Code canadien du travail (L.R.C. (1985), ch. L-2)

Loi à jour 2014-09-15; dernière modification 2014-07-01 Versions antérieures

Note marginale :Non-application des art. 214 à 226
  •  (1) Les articles 214 à 226 ne s’appliquent pas aux surnuméraires qui sont représentés par un syndicat signataire d’une convention collective qui :

    • a) d’une part, prévoit :

      • (i) soit des mécanismes de négociation et de règlement définitif en matière de licenciement dans l’établissement où ces employés travaillent,

      • (ii) soit des mesures visant à minimiser les conséquences du licenciement pour ces employés et à les aider à trouver un autre travail;

    • b) d’autre part, soustrait ces employés à leur application.

  • Note marginale :Idem

    (2) Les articles 214 à 226 ne s’appliquent pas aux surnuméraires représentés par un syndicat dans le cas où les licenciements sont provoqués par des changements technologiques — au sens du paragraphe 51(1) — et où le syndicat et l’employeur sont assujettis à l’application des articles 52, 54 et 55, ou le seraient en l’absence du paragraphe 51(2).

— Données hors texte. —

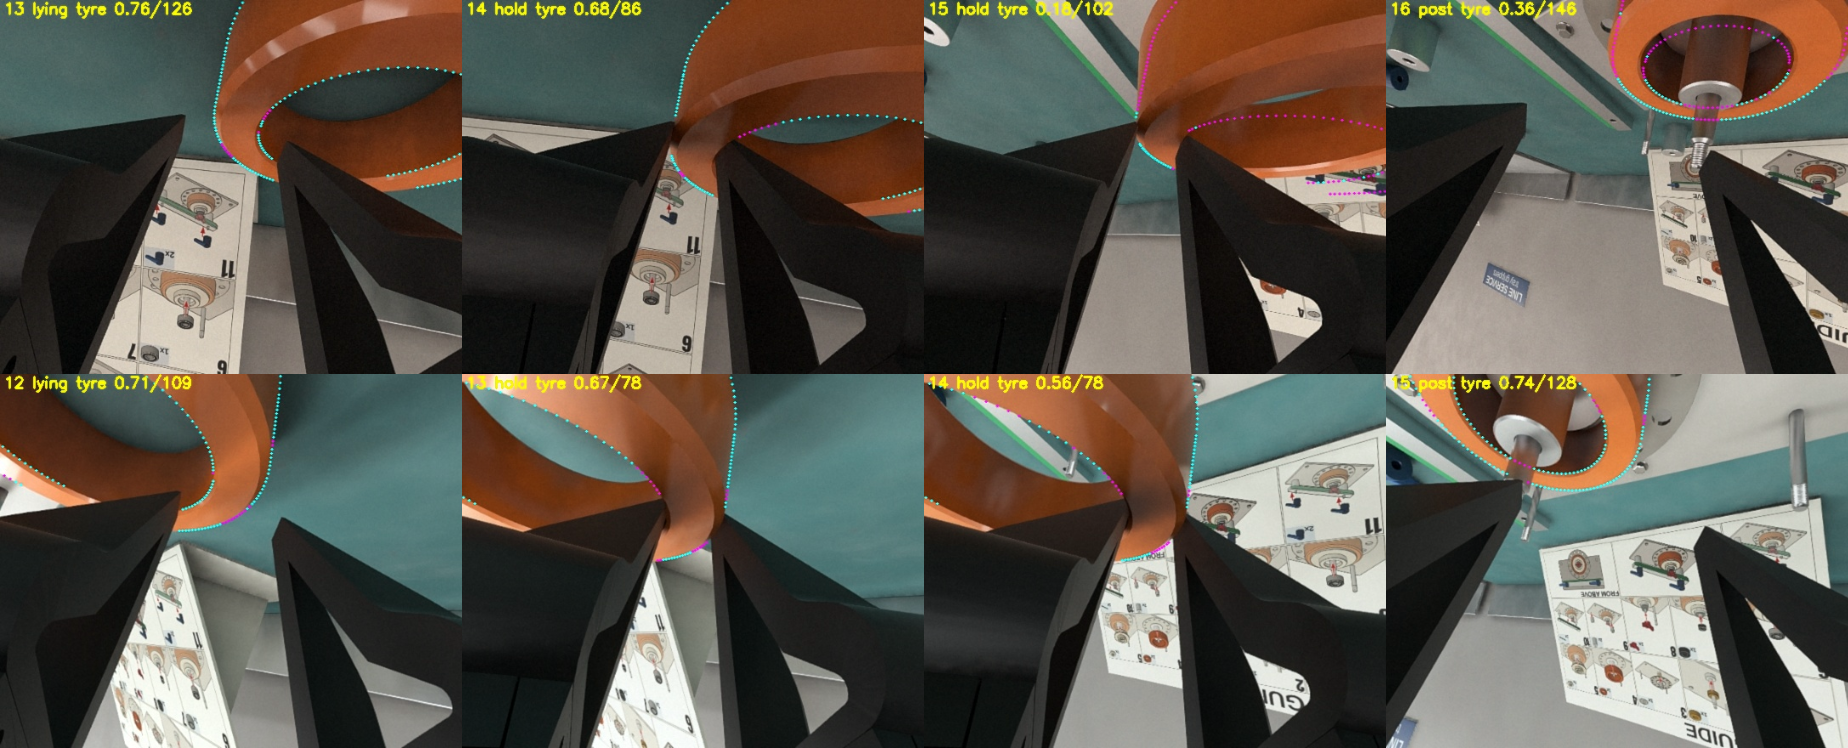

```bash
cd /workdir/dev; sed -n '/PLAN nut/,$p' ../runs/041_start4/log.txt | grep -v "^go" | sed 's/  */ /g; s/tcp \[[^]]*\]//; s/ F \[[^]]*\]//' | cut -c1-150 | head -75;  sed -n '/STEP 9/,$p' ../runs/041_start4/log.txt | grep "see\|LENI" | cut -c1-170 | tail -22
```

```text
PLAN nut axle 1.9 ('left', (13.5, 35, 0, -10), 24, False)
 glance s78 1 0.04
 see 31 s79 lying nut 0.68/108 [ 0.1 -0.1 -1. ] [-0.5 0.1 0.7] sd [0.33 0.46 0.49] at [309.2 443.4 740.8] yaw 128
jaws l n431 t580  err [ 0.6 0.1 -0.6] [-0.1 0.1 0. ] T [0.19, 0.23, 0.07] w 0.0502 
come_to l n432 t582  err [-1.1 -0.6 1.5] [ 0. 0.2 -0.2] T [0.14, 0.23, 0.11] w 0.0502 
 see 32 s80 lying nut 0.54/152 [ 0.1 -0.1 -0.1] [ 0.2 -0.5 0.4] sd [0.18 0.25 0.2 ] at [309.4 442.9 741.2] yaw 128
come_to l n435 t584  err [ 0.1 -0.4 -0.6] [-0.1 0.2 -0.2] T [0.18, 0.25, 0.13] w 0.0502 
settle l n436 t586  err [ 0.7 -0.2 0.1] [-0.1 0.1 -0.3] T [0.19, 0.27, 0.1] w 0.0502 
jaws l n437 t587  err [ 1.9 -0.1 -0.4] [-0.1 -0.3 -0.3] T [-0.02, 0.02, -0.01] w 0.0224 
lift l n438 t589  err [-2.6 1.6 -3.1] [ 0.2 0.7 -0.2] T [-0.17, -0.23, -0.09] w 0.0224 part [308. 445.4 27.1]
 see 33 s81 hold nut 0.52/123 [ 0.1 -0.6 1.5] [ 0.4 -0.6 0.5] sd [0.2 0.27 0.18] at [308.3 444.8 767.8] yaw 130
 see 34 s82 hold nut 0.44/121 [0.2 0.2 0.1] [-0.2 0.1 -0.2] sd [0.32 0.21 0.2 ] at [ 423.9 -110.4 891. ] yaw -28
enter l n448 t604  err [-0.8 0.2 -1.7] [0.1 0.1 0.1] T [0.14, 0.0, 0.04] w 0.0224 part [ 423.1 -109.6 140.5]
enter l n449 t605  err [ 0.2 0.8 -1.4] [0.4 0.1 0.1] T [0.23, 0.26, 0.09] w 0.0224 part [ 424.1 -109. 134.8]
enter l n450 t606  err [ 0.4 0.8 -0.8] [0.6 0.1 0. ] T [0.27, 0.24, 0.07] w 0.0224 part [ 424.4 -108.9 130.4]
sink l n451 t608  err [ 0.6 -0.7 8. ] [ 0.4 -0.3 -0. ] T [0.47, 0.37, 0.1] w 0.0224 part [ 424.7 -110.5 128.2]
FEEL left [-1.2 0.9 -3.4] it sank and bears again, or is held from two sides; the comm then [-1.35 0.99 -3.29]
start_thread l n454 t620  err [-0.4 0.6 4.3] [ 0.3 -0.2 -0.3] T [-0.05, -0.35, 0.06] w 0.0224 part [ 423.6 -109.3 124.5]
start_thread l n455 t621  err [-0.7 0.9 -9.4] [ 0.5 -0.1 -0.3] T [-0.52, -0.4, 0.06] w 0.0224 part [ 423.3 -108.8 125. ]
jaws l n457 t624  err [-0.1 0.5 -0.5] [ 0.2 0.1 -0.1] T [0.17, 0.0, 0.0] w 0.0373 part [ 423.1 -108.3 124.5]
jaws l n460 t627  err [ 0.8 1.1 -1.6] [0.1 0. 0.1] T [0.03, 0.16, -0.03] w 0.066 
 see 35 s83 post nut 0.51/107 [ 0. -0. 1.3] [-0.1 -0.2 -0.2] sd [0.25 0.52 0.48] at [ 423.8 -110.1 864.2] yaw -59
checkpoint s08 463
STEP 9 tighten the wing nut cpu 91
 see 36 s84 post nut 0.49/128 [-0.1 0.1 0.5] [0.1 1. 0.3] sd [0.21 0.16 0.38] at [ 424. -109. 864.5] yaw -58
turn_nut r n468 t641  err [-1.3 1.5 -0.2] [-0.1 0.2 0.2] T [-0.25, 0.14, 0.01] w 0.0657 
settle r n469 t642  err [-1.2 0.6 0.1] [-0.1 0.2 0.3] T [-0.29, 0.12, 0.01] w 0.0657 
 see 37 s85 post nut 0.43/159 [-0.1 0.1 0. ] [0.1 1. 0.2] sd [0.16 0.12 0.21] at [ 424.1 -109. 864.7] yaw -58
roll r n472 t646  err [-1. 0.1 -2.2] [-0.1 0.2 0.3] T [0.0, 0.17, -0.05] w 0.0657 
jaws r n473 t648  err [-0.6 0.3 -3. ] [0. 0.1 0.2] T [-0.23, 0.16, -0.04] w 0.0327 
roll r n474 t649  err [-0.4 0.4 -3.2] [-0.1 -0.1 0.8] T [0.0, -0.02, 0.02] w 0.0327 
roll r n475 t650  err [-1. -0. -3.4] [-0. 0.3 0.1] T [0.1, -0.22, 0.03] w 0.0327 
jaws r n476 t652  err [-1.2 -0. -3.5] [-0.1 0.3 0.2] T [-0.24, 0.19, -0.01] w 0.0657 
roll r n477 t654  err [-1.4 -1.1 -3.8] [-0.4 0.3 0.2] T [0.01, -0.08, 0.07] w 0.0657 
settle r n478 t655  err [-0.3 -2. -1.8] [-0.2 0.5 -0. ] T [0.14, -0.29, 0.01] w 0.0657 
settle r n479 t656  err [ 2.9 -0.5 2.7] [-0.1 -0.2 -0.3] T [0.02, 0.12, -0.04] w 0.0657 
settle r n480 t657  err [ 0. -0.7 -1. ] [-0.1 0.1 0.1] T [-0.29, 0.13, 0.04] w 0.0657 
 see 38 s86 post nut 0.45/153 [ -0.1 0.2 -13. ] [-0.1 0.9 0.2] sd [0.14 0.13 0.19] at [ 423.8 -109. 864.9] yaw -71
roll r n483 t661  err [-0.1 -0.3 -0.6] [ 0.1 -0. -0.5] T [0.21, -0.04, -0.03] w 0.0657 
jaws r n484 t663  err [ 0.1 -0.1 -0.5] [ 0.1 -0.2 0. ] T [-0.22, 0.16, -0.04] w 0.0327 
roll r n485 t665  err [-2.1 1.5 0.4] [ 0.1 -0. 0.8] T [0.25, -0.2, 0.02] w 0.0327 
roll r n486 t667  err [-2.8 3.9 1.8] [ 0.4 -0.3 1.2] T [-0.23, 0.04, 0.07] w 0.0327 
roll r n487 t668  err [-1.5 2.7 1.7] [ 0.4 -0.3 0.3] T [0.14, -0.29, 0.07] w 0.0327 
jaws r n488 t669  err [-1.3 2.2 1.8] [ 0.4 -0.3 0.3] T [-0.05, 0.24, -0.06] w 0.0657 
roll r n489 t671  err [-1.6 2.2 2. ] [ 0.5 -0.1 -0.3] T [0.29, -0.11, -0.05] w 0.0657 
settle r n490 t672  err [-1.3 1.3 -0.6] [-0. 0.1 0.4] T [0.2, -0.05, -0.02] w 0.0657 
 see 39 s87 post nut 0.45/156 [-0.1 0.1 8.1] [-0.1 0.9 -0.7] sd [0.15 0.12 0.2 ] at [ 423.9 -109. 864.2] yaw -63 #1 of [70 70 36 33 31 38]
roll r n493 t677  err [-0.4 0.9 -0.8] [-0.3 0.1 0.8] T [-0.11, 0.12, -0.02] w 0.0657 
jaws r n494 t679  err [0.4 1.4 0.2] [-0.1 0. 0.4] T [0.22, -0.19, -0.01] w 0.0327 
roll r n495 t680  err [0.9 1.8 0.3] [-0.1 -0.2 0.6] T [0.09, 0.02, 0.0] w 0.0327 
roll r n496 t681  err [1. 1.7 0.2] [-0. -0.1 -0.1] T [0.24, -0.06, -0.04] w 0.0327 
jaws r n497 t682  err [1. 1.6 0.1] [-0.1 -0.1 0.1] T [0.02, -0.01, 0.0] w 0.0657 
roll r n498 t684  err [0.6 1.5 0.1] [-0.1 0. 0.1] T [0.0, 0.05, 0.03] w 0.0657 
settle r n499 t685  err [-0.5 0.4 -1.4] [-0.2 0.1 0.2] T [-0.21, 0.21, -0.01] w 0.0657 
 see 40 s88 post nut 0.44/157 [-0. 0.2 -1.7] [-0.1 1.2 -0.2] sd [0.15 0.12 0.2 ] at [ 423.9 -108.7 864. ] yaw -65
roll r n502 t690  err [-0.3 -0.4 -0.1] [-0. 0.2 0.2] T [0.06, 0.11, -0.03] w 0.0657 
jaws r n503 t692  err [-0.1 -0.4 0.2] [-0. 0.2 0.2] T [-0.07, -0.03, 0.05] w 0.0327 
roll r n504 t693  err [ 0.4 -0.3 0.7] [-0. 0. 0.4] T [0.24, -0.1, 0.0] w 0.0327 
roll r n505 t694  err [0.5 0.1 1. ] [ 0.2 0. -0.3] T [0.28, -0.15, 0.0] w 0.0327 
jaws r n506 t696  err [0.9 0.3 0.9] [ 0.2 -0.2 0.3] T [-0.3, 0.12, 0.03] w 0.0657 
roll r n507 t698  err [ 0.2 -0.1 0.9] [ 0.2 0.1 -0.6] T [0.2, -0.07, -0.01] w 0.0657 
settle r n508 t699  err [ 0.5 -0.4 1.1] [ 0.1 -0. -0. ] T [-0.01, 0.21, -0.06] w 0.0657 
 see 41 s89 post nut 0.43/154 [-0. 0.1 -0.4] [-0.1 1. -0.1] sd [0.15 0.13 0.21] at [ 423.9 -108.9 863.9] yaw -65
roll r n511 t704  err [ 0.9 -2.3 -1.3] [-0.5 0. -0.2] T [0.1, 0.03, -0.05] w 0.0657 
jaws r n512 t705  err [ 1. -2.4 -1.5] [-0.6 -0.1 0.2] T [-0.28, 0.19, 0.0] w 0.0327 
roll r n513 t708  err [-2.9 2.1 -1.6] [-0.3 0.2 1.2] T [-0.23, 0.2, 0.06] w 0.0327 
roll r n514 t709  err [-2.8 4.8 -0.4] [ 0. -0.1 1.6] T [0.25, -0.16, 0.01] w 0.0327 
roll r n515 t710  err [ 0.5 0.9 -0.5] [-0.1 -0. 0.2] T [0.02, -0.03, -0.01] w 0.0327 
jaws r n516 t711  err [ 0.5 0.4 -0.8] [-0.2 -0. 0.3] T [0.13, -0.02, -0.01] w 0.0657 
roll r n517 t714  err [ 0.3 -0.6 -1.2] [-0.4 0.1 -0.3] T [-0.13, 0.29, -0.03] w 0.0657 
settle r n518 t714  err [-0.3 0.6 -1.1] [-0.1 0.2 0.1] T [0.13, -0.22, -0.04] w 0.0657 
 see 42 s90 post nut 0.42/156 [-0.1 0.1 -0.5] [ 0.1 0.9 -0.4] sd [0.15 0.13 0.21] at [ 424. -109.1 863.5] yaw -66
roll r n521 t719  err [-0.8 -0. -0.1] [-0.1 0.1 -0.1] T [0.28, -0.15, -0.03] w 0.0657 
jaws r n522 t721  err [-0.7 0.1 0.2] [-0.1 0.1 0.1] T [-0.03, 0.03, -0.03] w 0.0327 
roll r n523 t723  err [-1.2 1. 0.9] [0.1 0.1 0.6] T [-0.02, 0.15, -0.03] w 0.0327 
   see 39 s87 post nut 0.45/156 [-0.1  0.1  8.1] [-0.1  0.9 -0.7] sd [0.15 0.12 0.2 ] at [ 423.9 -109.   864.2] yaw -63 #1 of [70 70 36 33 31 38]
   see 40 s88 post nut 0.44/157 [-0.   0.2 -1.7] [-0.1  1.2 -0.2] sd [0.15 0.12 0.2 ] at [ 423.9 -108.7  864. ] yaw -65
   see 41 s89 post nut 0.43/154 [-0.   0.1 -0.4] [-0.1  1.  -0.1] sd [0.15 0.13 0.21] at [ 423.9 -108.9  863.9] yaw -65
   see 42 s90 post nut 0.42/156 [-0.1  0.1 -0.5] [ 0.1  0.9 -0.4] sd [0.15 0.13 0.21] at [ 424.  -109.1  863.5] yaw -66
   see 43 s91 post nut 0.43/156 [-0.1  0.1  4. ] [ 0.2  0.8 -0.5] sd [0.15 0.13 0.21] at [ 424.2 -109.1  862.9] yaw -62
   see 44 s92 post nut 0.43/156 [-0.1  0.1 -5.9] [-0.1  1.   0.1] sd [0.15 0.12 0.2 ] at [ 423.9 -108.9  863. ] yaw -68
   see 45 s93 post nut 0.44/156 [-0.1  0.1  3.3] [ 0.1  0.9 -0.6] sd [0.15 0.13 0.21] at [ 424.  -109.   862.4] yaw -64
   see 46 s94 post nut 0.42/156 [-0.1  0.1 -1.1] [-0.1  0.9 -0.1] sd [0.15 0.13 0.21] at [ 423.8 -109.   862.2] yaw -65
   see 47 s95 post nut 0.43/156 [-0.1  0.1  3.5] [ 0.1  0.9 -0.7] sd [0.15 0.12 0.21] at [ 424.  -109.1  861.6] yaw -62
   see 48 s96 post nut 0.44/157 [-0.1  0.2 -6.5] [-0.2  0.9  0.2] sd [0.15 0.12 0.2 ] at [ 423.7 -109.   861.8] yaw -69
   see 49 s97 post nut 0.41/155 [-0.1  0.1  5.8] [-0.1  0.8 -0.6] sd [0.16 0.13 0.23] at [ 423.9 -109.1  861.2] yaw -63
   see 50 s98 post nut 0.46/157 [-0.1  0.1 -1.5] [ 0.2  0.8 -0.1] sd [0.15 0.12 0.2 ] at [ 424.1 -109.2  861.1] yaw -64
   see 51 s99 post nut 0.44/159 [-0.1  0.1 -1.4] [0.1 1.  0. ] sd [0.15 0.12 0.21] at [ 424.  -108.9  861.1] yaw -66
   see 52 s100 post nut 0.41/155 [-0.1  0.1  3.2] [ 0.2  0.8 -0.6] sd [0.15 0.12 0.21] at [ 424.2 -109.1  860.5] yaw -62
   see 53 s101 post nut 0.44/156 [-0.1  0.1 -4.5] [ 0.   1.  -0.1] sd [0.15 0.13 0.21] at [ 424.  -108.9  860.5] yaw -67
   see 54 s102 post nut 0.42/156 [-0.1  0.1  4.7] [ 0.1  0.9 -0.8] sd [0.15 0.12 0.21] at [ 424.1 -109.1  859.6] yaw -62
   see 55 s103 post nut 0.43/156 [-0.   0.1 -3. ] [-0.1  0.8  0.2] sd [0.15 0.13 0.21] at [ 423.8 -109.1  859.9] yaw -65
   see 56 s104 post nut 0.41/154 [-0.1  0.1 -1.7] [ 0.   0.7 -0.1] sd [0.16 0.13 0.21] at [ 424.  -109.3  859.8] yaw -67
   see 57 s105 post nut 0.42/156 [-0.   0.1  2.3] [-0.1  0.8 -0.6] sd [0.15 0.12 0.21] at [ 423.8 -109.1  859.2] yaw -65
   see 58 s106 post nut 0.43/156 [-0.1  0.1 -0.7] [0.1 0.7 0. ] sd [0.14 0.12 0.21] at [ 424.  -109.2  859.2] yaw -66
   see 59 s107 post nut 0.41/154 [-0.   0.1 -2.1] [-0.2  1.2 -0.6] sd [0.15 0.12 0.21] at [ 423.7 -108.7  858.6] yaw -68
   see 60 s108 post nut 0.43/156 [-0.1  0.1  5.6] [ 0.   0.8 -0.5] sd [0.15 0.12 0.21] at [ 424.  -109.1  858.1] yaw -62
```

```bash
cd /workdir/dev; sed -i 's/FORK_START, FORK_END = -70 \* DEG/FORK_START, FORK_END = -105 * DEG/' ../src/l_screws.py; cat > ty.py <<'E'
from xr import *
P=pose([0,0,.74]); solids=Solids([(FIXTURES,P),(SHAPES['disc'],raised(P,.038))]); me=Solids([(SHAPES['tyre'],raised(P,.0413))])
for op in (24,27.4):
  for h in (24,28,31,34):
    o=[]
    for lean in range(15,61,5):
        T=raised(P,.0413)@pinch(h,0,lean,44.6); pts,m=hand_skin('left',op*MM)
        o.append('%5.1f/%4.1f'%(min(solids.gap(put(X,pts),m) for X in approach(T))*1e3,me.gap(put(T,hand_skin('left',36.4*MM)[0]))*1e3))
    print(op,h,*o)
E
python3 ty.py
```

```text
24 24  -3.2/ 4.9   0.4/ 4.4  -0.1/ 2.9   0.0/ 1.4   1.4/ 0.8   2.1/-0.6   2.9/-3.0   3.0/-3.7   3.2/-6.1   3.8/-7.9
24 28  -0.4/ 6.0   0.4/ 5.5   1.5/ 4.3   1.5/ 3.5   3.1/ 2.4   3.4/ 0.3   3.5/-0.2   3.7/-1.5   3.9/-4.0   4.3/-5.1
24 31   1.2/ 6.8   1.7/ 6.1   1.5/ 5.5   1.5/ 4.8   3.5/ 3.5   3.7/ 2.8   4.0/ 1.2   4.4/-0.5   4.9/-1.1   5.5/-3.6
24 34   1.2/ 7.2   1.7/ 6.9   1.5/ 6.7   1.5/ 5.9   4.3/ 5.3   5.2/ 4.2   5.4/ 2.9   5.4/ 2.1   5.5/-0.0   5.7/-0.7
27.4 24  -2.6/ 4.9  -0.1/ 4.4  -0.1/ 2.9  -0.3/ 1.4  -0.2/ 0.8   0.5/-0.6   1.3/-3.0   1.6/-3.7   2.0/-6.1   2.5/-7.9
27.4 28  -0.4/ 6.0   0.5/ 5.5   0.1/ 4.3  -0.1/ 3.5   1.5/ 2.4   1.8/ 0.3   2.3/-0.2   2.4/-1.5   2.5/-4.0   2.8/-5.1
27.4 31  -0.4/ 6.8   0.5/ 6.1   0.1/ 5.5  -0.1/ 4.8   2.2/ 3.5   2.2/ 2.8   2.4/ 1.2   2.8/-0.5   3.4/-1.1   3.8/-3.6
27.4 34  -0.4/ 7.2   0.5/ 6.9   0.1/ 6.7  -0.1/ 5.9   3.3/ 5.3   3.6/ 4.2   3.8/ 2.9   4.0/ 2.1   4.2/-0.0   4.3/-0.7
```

  • 1980-81-82-83, ch. 89, art. 33.

Section XLicenciements individuels

Note marginale :Préavis ou indemnité
  •  (1) Sauf cas prévu au paragraphe (2) et sauf s’il s’agit d’un congédiement justifié, l’employeur qui licencie un employé qui travaille pour lui sans interruption depuis au moins trois mois est tenu :

    • a) soit de donner à l’employé un préavis de licenciement écrit d’au moins deux semaines;

    • b) soit de verser, en guise et lieu de préavis, une indemnité égale à deux semaines de salaire au taux régulier pour le nombre d’heures de travail normal.

  • Note marginale :Préavis au syndicat

    (2) En cas de suppression d’un poste, l’employeur lié par une convention collective autorisant un employé ainsi devenu surnuméraire à supplanter un autre employé ayant moins d’ancienneté que lui est tenu :

    • a) soit de donner au syndicat signataire de la convention collective et à l’employé un préavis de suppression de poste, d’au moins deux semaines, et de placer une copie du préavis dans un endroit bien en vue à l’intérieur de l’établissement où l’employé travaille;

    • b) soit de verser à l’employé licencié en raison de la suppression du poste deux semaines de salaire au taux régulier.

  • Note marginale :Assimilation

    (3) Sauf disposition contraire d’un règlement, la mise à pied est, pour l’application de la présente section, assimilée au licenciement.

  • S.R., ch. 17(2e suppl.), art. 16.